You say: this is where the material comes from.
I say: that is exactly the problem.
—
Some days I want poetry without biography.
Language without requisition.
Meaning that does not require me
to keep reopening rooms I have already exited correctly.
But poetry insists on provenance.
It asks where this came from.
It asks what it cost.
And if I answer honestly,
the answer is always: more.
—
There are two voices here.
One says:
This is the only way anything true survives.
The other says:
Survival is not a synonym for worth.
They do not reconcile.
They do not take turns.
They talk over each other
until the page becomes the only thing holding them apart.
—
If I hate poetry,
it is because it is never satisfied with theory.
It wants embodiment.
It wants proof.
It wants me living
when I am tired of being available to experience at all.
And still...
Or
When I say that I hate poetry, it is seldom, and I mean never ever, a reflection of the poets
who have brought lives to life,
who have allowed their brightness and darkness and everything in between and untold
to become something almost magical.
From nothing, something came.
Godly, if you ask me.
But no.
To be a poet.
You must live.
You must experience.
You must diversify your humanity constantly.
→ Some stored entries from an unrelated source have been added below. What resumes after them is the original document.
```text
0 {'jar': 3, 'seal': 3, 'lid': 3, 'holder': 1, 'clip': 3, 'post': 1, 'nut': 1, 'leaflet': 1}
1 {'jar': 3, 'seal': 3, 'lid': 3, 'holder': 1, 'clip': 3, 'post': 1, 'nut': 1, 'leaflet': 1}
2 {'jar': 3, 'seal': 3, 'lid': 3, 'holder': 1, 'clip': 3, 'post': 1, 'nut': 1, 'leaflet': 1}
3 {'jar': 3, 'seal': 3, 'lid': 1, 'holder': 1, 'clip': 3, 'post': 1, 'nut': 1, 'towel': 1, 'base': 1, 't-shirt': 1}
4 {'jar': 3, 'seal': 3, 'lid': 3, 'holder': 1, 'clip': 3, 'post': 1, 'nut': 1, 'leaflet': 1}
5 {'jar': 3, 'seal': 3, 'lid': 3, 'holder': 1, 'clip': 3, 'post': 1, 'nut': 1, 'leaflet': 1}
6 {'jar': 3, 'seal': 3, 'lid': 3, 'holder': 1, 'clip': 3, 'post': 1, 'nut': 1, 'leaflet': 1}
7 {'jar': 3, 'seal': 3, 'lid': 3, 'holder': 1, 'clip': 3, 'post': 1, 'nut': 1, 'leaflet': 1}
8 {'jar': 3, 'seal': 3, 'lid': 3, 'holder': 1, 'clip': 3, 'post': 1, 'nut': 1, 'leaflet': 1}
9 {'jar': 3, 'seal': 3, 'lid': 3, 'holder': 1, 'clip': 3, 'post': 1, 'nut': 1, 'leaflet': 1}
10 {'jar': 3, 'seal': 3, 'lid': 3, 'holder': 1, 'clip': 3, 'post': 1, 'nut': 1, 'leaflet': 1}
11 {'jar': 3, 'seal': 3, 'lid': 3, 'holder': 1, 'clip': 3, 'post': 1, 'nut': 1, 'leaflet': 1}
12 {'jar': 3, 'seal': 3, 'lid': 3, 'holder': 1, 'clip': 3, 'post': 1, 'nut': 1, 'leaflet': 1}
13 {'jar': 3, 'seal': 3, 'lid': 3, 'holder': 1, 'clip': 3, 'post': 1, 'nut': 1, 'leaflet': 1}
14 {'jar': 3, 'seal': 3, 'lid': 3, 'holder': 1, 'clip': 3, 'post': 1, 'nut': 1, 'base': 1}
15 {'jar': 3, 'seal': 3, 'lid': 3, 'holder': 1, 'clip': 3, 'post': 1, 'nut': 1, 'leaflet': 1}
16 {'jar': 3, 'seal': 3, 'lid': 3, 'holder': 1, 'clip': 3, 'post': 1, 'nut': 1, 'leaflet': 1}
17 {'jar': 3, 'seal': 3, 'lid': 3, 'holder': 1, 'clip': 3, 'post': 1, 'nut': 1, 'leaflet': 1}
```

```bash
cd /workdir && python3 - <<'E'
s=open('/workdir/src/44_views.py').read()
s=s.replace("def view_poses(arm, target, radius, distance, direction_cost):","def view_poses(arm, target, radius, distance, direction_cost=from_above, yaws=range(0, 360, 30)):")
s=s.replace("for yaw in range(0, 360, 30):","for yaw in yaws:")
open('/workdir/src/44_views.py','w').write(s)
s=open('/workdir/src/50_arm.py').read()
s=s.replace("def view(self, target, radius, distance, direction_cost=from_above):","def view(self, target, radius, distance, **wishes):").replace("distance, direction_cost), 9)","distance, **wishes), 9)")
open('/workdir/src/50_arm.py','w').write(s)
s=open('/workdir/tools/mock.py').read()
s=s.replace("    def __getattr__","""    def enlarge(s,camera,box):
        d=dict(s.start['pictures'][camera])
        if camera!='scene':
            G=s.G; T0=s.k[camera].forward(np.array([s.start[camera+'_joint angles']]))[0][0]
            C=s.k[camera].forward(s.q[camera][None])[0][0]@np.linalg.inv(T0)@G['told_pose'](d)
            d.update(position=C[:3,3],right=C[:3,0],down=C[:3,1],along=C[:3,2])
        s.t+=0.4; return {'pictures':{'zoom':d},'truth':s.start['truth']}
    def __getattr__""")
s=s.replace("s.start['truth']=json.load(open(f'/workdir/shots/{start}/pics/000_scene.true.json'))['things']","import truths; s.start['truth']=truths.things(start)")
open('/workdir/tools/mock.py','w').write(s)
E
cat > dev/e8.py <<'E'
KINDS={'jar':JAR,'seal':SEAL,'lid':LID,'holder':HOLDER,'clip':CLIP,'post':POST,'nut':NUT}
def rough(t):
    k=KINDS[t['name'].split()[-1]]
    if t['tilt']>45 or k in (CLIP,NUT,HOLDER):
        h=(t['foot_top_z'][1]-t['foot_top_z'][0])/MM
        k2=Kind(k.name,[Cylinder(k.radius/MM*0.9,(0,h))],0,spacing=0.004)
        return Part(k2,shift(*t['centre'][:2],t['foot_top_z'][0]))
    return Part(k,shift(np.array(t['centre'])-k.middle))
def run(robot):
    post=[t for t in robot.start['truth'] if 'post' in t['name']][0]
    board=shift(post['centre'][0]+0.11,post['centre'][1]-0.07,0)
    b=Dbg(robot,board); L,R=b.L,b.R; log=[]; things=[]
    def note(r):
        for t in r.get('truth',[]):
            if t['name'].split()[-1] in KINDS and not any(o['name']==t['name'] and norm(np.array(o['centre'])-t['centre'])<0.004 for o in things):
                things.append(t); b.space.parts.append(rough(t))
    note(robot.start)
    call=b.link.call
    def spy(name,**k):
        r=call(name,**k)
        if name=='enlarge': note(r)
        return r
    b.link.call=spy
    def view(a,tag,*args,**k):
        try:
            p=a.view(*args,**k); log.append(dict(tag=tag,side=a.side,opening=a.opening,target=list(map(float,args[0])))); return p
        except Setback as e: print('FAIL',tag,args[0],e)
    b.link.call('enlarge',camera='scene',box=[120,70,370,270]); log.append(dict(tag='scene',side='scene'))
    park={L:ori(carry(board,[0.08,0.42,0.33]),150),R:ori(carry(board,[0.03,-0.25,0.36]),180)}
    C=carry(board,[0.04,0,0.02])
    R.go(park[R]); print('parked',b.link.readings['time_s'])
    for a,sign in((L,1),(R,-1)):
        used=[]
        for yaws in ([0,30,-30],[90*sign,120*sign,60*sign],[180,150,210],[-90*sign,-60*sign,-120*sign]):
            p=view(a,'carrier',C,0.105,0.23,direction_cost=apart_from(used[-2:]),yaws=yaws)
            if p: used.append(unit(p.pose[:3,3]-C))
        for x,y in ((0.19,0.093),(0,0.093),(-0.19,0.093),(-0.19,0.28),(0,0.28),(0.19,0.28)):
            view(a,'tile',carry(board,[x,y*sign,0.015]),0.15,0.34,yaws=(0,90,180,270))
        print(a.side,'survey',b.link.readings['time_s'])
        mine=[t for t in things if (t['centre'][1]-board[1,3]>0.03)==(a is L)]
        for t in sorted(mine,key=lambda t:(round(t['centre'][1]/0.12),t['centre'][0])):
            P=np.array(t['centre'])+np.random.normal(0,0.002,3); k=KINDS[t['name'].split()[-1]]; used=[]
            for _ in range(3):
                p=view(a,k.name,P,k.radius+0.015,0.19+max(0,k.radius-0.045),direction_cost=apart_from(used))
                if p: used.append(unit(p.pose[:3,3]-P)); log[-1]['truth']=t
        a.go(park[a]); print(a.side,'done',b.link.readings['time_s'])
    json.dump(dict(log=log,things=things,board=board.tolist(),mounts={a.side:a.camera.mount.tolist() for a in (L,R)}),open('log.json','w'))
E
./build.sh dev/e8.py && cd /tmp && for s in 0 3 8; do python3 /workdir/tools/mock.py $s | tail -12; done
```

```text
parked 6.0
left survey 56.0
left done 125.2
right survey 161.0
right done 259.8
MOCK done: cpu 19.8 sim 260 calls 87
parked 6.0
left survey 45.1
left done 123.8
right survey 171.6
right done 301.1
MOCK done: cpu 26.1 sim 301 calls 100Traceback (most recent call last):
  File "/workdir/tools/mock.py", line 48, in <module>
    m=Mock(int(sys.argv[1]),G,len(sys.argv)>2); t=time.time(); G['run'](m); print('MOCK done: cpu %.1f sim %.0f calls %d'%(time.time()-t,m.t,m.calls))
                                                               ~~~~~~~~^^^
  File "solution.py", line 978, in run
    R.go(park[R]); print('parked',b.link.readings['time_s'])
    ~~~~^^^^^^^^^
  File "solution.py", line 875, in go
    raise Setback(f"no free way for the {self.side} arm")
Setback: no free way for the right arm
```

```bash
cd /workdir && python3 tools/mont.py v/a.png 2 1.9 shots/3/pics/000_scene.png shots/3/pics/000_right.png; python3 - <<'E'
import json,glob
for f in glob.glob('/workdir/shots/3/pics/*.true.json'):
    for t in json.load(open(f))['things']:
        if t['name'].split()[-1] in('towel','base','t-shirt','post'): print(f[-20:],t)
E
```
It is a perennially spent art form.
You can practise it, become technical, follow well-tested techniques.
But to be the poet that you exist as,
it draws so much from the well of life.
A well that I hate taking a plunge into.
It requires a life.
It requires living.
The part that I despise the most about everything.
Poetry does not ask gently.
It does not accept substitutes.
It wants the days you avoided,
the rooms you left early,
the conversations you did not survive intact.
And I resent that hunger.
Because I know what it produces.
Because I have seen what it makes possible.
Because I know that what I withhold
is exactly what it wants.
And to be honest,
I and poetry are the same,
We both want more than we are sometimes able to give.
I fear poetry.
I fear,
me.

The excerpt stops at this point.